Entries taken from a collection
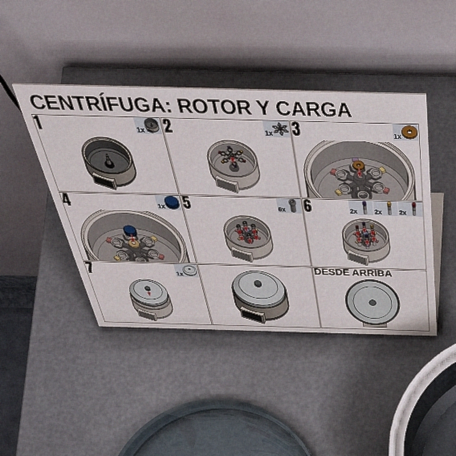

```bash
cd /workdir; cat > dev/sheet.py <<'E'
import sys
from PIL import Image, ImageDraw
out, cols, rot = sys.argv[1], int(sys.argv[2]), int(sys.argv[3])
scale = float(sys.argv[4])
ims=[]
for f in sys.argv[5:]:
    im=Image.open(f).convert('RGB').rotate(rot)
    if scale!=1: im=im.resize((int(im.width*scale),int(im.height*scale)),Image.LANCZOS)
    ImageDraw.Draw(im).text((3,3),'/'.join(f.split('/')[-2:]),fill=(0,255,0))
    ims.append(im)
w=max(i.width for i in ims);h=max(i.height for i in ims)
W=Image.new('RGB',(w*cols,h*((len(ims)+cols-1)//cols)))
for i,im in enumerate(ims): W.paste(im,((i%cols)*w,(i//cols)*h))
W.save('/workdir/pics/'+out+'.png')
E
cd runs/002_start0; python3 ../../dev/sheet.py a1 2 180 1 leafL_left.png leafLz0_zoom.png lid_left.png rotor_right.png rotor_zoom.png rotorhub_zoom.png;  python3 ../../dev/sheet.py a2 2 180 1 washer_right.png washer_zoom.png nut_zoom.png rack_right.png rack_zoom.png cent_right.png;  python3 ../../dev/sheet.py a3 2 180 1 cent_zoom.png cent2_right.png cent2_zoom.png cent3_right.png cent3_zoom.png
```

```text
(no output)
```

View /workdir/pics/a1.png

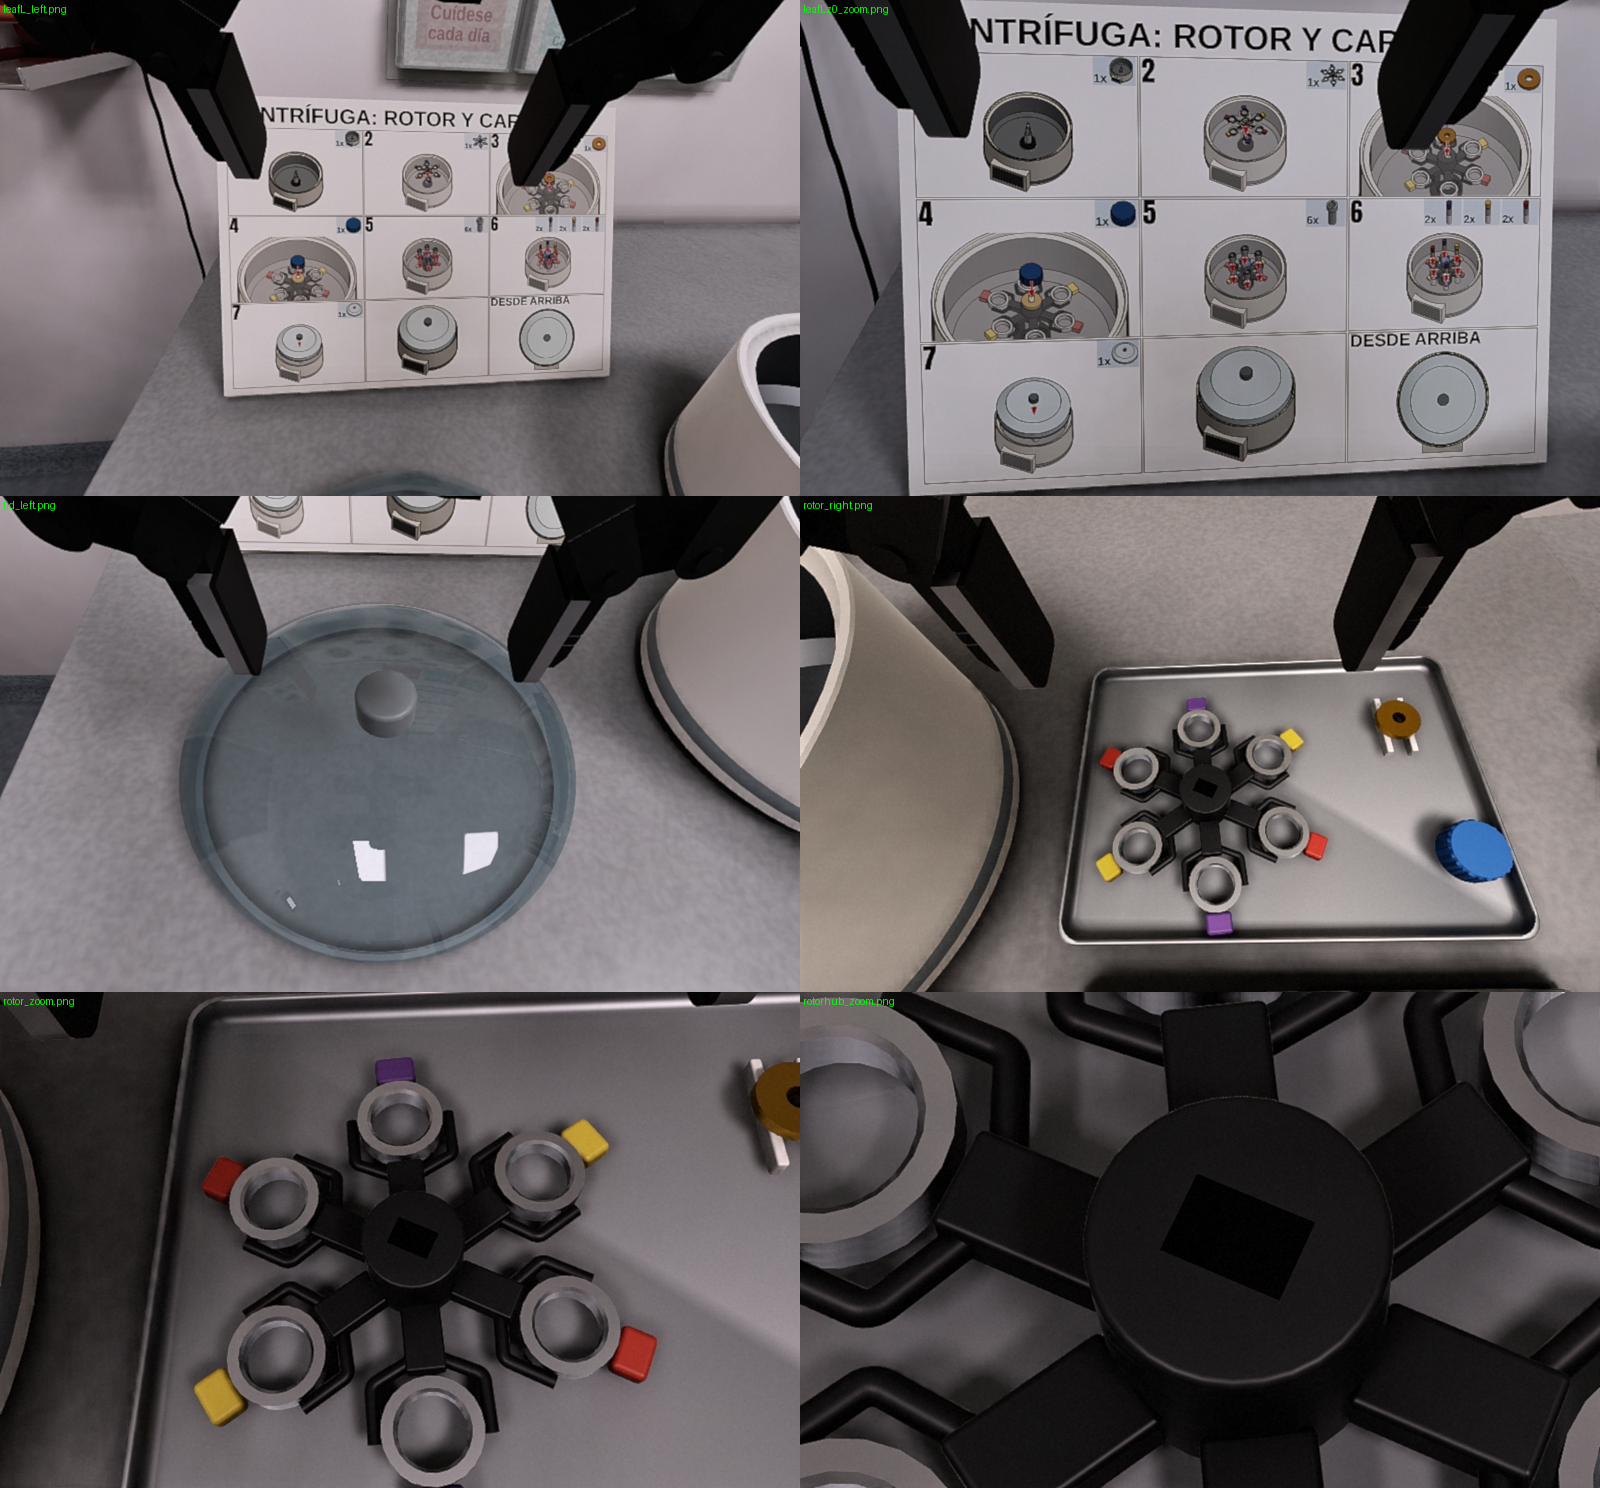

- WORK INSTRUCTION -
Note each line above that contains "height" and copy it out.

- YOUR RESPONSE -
    if scale!=1: im=im.resize((int(im.width*scale),int(im.height*scale)),Image.LANCZOS)
w=max(i.width for i in ims);h=max(i.height for i in ims)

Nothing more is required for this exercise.